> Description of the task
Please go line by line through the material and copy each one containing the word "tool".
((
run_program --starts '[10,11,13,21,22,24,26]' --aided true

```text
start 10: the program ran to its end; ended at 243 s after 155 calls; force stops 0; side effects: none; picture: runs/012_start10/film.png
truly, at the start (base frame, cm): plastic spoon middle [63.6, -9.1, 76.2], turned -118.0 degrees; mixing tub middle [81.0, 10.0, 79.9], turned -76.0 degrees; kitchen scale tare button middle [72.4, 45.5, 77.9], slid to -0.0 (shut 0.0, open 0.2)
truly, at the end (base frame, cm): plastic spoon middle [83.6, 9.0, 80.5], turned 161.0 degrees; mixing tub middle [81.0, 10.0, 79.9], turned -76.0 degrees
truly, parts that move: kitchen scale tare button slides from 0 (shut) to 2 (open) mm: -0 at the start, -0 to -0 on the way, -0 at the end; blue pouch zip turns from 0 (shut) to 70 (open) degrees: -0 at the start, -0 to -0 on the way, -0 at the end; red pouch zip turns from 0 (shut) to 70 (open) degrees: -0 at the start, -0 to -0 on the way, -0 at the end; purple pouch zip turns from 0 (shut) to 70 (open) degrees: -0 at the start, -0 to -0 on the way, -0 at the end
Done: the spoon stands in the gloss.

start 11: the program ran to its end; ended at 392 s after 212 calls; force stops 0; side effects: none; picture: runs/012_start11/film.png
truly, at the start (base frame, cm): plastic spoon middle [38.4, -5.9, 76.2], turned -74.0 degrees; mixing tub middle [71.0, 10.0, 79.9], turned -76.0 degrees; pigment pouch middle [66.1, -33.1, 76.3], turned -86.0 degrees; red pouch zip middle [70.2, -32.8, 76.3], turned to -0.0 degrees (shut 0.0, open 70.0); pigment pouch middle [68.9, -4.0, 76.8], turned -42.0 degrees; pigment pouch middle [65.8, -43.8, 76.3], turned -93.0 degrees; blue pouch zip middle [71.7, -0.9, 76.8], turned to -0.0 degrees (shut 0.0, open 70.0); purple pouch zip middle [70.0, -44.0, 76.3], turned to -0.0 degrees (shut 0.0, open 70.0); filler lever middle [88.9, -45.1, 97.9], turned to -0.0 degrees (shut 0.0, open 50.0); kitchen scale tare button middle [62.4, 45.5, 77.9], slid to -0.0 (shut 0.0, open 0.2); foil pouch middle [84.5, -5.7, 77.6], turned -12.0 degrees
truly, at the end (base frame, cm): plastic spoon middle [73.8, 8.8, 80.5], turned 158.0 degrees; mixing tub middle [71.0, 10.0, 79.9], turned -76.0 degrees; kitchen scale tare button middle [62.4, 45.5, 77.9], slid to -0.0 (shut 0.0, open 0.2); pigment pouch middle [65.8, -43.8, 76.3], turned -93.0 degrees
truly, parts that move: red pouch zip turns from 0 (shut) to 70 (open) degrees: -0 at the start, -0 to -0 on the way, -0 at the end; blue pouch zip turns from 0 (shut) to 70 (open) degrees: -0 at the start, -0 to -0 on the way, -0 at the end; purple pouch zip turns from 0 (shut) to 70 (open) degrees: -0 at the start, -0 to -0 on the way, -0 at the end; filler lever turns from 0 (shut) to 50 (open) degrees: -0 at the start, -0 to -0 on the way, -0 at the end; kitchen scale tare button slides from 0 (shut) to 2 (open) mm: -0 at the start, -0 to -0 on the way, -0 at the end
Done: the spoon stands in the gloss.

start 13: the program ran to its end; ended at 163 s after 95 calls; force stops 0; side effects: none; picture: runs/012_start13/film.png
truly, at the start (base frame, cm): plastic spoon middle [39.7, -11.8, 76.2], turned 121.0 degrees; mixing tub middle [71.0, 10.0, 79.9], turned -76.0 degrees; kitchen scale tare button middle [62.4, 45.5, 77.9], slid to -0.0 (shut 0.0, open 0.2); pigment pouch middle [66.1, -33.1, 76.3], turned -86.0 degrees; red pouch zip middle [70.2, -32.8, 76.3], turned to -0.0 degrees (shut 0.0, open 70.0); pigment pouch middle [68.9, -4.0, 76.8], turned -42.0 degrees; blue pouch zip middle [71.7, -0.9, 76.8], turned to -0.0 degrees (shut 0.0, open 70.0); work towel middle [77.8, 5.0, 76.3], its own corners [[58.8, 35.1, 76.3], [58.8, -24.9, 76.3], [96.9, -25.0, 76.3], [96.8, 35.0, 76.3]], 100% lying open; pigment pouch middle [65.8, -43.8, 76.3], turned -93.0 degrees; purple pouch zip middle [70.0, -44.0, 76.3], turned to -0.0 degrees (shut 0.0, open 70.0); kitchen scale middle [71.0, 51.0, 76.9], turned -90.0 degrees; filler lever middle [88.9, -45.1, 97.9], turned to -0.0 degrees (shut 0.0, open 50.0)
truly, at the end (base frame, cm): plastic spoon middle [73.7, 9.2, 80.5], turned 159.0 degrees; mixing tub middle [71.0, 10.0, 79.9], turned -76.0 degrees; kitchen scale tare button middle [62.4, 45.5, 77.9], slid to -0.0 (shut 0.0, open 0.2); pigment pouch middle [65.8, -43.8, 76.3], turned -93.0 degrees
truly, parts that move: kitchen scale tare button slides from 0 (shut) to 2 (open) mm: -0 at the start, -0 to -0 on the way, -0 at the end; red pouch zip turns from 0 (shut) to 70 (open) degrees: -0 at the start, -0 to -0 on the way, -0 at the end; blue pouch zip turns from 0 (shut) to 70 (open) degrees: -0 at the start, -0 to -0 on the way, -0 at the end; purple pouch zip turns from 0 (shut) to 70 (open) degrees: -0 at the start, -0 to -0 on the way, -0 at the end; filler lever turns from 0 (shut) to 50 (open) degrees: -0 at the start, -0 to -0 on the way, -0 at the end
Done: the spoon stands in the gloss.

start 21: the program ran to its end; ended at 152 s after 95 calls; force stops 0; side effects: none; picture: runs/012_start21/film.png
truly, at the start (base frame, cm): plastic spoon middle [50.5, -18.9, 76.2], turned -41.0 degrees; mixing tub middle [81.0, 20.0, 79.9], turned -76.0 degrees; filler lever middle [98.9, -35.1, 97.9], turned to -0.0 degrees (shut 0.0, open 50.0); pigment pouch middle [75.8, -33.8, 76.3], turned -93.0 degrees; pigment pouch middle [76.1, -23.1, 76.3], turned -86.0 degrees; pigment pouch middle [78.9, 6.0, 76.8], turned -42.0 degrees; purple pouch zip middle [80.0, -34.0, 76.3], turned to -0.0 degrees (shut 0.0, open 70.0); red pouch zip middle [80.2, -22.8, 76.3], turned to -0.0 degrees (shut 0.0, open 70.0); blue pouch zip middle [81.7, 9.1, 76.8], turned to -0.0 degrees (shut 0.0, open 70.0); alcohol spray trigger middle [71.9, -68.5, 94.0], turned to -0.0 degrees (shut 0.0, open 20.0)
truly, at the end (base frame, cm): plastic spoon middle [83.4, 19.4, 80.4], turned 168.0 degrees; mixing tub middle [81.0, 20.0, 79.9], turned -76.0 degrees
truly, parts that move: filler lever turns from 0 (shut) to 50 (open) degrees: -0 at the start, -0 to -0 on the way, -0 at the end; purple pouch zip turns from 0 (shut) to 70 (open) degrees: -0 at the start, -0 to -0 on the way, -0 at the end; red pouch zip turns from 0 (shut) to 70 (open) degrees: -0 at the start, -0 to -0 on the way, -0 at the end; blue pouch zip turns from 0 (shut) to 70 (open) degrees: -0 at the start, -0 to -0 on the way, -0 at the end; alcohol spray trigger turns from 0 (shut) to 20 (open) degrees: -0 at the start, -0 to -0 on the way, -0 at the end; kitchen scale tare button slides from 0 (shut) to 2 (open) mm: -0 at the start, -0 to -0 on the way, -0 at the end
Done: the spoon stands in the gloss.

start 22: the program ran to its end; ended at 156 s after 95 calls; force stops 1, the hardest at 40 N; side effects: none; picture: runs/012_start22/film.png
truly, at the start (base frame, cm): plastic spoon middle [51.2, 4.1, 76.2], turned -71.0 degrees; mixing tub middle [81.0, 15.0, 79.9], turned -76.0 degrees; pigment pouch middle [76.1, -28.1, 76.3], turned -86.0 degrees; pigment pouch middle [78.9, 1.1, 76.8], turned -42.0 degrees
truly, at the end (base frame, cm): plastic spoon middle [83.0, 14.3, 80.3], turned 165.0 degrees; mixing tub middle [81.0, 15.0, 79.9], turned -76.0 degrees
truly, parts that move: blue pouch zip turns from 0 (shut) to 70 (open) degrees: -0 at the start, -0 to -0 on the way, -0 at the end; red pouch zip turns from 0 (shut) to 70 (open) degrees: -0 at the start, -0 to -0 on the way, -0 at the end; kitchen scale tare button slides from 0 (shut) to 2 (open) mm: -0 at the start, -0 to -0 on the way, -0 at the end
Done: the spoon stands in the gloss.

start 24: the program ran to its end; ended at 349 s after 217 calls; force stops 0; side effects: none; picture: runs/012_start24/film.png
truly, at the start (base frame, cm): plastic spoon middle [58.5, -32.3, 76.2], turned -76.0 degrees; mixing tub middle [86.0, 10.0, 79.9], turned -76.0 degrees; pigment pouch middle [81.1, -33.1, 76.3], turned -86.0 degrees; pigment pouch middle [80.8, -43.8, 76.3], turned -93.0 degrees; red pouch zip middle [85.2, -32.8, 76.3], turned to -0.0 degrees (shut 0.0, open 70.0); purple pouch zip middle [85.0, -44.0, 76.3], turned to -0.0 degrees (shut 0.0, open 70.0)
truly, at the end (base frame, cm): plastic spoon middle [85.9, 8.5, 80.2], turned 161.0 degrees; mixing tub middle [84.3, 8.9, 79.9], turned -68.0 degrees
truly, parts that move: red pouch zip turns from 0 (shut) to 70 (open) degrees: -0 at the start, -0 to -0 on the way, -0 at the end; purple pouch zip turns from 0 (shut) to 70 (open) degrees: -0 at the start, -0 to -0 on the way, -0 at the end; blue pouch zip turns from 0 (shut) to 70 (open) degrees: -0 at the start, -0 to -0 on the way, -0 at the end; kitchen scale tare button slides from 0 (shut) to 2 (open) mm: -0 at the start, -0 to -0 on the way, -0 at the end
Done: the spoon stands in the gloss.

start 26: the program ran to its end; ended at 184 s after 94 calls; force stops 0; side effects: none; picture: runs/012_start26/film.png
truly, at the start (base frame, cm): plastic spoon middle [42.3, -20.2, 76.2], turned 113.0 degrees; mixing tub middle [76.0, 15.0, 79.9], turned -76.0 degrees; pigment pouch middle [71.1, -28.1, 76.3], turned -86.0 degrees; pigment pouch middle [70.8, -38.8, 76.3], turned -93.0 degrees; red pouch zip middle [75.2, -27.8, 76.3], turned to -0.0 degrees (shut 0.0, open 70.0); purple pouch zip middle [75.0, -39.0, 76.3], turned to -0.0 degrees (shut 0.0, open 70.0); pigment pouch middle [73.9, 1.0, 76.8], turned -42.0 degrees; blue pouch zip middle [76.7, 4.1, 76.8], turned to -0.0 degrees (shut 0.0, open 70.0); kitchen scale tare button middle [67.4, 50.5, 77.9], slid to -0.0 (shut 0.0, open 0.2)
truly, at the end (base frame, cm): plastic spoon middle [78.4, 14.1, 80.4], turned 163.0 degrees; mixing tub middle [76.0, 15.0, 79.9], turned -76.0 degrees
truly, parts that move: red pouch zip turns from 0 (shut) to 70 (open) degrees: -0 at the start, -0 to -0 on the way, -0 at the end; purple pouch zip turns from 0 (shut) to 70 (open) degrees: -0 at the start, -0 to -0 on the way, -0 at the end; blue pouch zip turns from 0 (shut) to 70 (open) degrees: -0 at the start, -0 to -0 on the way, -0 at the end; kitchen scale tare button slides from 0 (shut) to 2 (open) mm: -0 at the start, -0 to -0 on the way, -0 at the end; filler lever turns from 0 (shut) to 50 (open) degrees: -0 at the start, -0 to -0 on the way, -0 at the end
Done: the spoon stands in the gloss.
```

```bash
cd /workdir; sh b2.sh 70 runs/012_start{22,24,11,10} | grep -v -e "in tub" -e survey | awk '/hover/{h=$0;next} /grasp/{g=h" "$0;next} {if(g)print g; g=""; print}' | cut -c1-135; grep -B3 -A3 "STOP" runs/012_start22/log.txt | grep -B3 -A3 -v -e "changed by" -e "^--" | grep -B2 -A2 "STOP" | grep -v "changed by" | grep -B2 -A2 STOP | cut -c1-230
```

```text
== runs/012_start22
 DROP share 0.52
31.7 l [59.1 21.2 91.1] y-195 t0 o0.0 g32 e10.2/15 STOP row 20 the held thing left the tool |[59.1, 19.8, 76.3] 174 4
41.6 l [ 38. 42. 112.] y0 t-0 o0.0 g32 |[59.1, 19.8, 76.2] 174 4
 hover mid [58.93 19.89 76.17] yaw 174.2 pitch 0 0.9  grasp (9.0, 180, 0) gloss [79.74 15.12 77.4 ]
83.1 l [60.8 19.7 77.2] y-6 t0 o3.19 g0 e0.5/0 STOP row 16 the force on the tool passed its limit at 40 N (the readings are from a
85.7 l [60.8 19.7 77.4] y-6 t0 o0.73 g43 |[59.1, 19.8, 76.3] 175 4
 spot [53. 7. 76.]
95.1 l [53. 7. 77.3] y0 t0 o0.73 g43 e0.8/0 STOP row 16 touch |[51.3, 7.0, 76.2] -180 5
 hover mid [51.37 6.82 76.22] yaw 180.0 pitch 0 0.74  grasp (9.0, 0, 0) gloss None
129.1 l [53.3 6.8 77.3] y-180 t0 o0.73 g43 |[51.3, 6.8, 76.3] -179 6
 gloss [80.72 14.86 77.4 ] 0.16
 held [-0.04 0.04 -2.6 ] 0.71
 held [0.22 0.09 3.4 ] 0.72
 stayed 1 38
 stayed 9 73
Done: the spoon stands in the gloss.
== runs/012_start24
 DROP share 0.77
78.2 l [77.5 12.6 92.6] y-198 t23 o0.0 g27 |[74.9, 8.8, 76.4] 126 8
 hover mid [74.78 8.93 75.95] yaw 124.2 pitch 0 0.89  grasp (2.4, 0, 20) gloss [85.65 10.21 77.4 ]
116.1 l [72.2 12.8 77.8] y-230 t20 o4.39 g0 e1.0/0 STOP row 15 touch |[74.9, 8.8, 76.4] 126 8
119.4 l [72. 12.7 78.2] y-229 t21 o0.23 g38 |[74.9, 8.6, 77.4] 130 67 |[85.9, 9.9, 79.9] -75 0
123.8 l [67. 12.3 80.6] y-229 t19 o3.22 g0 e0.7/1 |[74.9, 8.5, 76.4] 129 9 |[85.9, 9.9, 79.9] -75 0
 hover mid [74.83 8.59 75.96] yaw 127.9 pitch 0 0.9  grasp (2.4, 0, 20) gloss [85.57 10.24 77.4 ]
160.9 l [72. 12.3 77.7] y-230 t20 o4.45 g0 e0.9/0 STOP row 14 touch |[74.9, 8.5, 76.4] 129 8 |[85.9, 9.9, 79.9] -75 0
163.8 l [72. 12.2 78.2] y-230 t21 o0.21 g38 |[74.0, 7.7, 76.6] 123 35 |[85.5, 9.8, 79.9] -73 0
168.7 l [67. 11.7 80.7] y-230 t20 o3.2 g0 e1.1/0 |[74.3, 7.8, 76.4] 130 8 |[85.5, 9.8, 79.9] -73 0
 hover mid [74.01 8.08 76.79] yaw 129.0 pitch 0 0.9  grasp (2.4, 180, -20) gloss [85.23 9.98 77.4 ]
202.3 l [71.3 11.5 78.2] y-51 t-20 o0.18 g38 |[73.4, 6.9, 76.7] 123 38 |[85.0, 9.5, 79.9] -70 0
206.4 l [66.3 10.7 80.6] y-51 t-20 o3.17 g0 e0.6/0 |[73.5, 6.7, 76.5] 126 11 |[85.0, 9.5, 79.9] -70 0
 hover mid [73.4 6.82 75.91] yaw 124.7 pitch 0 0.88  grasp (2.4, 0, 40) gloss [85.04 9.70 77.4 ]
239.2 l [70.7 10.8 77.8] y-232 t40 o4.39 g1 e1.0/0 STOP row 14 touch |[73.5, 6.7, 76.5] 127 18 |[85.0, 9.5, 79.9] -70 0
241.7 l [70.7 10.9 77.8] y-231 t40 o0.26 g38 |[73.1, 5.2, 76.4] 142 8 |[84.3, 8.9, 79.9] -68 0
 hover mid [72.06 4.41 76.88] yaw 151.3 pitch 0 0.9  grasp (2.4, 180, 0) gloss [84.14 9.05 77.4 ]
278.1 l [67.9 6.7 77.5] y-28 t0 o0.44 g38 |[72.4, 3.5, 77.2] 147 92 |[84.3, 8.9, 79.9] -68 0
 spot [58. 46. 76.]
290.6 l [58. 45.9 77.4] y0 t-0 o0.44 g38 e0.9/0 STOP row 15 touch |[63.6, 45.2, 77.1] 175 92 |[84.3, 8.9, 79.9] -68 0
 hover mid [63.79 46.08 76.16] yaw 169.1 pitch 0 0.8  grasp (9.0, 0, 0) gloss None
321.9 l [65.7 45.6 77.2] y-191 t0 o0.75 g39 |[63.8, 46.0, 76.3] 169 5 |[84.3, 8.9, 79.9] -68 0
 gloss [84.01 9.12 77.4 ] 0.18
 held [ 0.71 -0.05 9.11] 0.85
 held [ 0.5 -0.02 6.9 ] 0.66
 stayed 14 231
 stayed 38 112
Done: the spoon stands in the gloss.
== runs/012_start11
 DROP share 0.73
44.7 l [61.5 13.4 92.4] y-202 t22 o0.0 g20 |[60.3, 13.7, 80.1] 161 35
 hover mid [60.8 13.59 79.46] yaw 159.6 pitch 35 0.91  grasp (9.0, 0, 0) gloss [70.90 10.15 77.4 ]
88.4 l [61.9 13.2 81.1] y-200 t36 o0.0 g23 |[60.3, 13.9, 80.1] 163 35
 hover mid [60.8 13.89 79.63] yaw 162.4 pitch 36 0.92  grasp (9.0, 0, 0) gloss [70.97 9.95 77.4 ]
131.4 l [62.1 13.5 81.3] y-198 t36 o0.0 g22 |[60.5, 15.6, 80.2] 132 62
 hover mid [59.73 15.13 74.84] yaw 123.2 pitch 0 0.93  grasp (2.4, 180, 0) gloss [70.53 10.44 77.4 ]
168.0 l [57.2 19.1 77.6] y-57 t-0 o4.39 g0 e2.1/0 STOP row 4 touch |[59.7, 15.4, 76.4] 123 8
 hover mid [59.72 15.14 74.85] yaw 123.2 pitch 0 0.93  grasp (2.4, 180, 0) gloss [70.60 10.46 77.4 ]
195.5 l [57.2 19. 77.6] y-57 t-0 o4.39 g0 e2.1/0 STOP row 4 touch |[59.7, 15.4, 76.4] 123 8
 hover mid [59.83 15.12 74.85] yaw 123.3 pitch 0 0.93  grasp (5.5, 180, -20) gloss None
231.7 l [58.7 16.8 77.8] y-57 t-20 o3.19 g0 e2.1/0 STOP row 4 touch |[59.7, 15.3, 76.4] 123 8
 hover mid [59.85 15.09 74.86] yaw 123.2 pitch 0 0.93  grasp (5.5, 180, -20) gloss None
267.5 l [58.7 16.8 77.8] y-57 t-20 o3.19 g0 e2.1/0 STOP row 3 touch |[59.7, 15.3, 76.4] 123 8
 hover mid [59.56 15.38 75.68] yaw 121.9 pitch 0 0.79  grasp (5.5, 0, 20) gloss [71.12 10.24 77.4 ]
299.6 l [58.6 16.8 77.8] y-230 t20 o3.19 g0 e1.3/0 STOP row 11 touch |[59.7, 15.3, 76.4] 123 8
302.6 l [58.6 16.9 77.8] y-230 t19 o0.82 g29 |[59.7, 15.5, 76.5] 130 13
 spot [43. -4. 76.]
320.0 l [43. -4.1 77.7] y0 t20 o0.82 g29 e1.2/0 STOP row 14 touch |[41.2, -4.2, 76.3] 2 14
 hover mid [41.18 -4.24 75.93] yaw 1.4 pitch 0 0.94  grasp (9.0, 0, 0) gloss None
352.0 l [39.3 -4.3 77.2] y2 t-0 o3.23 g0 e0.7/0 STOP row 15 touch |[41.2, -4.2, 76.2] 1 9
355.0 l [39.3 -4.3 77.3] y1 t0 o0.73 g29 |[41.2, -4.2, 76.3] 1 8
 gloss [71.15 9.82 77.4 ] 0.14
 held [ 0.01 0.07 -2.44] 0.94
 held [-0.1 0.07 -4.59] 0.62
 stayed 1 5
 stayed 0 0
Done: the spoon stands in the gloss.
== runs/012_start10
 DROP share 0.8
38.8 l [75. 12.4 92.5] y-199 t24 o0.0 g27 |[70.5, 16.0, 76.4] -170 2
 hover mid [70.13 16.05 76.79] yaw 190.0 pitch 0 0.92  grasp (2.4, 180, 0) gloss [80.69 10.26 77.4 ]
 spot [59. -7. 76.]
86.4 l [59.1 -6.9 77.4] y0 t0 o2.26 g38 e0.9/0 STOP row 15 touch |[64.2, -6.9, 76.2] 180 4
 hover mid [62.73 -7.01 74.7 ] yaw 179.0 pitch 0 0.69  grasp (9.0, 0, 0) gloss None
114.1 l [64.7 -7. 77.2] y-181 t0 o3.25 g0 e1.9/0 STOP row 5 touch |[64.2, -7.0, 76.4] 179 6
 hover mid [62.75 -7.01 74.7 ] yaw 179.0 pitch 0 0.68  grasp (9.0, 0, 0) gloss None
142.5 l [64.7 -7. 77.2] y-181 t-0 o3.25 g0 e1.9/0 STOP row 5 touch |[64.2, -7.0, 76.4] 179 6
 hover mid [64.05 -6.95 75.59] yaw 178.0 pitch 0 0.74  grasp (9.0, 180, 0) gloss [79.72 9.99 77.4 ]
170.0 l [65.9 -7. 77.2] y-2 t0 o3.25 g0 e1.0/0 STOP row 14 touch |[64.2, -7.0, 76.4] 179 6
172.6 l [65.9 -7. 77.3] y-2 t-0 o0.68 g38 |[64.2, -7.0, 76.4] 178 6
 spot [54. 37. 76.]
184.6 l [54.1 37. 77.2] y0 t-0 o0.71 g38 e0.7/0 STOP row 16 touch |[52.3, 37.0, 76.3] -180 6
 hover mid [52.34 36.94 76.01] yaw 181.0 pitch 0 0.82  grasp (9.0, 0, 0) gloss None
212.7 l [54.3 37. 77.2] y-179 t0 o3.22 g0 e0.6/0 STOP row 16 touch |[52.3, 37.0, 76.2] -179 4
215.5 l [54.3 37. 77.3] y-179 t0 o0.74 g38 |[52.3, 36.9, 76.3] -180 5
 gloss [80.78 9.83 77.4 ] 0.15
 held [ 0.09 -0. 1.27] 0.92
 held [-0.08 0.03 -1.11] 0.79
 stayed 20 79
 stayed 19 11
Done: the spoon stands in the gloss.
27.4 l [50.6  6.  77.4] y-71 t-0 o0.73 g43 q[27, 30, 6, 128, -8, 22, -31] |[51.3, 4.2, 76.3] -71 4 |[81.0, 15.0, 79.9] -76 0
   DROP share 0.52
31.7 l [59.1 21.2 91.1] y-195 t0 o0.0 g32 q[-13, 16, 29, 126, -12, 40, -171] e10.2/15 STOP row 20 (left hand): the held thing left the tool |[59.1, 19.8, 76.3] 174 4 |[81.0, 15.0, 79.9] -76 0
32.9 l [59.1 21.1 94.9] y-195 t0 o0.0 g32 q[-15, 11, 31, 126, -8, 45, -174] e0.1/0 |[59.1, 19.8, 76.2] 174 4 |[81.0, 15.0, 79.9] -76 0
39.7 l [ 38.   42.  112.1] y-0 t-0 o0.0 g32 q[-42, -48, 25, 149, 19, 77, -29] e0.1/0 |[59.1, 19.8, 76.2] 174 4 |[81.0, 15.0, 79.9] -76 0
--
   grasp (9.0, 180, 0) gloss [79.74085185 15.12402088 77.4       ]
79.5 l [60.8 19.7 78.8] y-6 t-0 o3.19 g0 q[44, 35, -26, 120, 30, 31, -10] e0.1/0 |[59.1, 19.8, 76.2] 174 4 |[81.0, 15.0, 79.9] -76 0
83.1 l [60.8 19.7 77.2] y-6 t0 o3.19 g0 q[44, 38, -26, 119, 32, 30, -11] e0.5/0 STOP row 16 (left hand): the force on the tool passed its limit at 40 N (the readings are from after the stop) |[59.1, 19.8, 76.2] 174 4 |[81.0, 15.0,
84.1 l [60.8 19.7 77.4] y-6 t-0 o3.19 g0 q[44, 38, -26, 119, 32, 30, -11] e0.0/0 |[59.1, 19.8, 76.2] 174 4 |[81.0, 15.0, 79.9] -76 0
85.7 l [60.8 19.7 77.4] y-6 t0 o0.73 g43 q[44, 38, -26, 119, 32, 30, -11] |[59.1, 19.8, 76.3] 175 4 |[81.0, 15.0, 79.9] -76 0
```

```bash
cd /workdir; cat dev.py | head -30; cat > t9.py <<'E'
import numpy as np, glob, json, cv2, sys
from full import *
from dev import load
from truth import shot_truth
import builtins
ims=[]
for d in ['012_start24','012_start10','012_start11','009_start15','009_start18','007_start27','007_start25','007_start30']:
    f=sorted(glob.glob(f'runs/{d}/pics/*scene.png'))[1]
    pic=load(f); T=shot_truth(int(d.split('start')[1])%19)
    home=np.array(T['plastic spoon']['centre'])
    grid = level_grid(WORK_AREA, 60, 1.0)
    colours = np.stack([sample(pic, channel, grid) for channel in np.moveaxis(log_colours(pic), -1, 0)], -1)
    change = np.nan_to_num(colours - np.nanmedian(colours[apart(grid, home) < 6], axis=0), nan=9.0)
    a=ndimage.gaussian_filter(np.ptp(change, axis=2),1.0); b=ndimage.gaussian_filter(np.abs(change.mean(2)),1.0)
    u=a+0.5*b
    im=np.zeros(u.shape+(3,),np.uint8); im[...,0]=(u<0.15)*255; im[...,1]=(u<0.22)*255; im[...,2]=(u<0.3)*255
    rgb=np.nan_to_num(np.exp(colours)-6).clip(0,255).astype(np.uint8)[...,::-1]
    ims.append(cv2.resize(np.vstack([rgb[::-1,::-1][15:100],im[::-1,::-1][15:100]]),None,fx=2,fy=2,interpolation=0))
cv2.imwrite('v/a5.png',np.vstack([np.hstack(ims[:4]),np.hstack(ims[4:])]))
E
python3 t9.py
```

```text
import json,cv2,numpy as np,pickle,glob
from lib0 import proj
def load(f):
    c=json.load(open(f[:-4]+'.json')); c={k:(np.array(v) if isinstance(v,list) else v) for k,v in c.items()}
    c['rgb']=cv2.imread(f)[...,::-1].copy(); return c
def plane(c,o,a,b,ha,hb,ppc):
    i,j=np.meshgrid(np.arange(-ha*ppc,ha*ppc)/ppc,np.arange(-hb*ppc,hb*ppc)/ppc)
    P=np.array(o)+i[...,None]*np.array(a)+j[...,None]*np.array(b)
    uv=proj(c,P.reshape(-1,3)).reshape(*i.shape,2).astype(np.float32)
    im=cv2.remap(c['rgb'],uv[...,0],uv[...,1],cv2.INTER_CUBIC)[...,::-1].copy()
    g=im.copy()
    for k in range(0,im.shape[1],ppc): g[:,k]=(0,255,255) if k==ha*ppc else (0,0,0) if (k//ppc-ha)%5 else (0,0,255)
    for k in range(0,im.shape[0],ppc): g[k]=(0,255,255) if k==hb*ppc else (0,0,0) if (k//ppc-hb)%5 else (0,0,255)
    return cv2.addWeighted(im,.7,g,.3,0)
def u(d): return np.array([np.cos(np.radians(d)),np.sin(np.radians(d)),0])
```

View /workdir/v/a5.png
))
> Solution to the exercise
31.7 l [59.1 21.2 91.1] y-195 t0 o0.0 g32 e10.2/15 STOP row 20 the held thing left the tool |[59.1, 19.8, 76.3] 174 4
83.1 l [60.8 19.7 77.2] y-6 t0 o3.19 g0 e0.5/0 STOP row 16 the force on the tool passed its limit at 40 N (the readings are from a
31.7 l [59.1 21.2 91.1] y-195 t0 o0.0 g32 q[-13, 16, 29, 126, -12, 40, -171] e10.2/15 STOP row 20 (left hand): the held thing left the tool |[59.1, 19.8, 76.3] 174 4 |[81.0, 15.0, 79.9] -76 0
83.1 l [60.8 19.7 77.2] y-6 t0 o3.19 g0 q[44, 38, -26, 119, 32, 30, -11] e0.5/0 STOP row 16 (left hand): the force on the tool passed its limit at 40 N (the readings are from after the stop) |[59.1, 19.8, 76.2] 174 4 |[81.0, 15.0,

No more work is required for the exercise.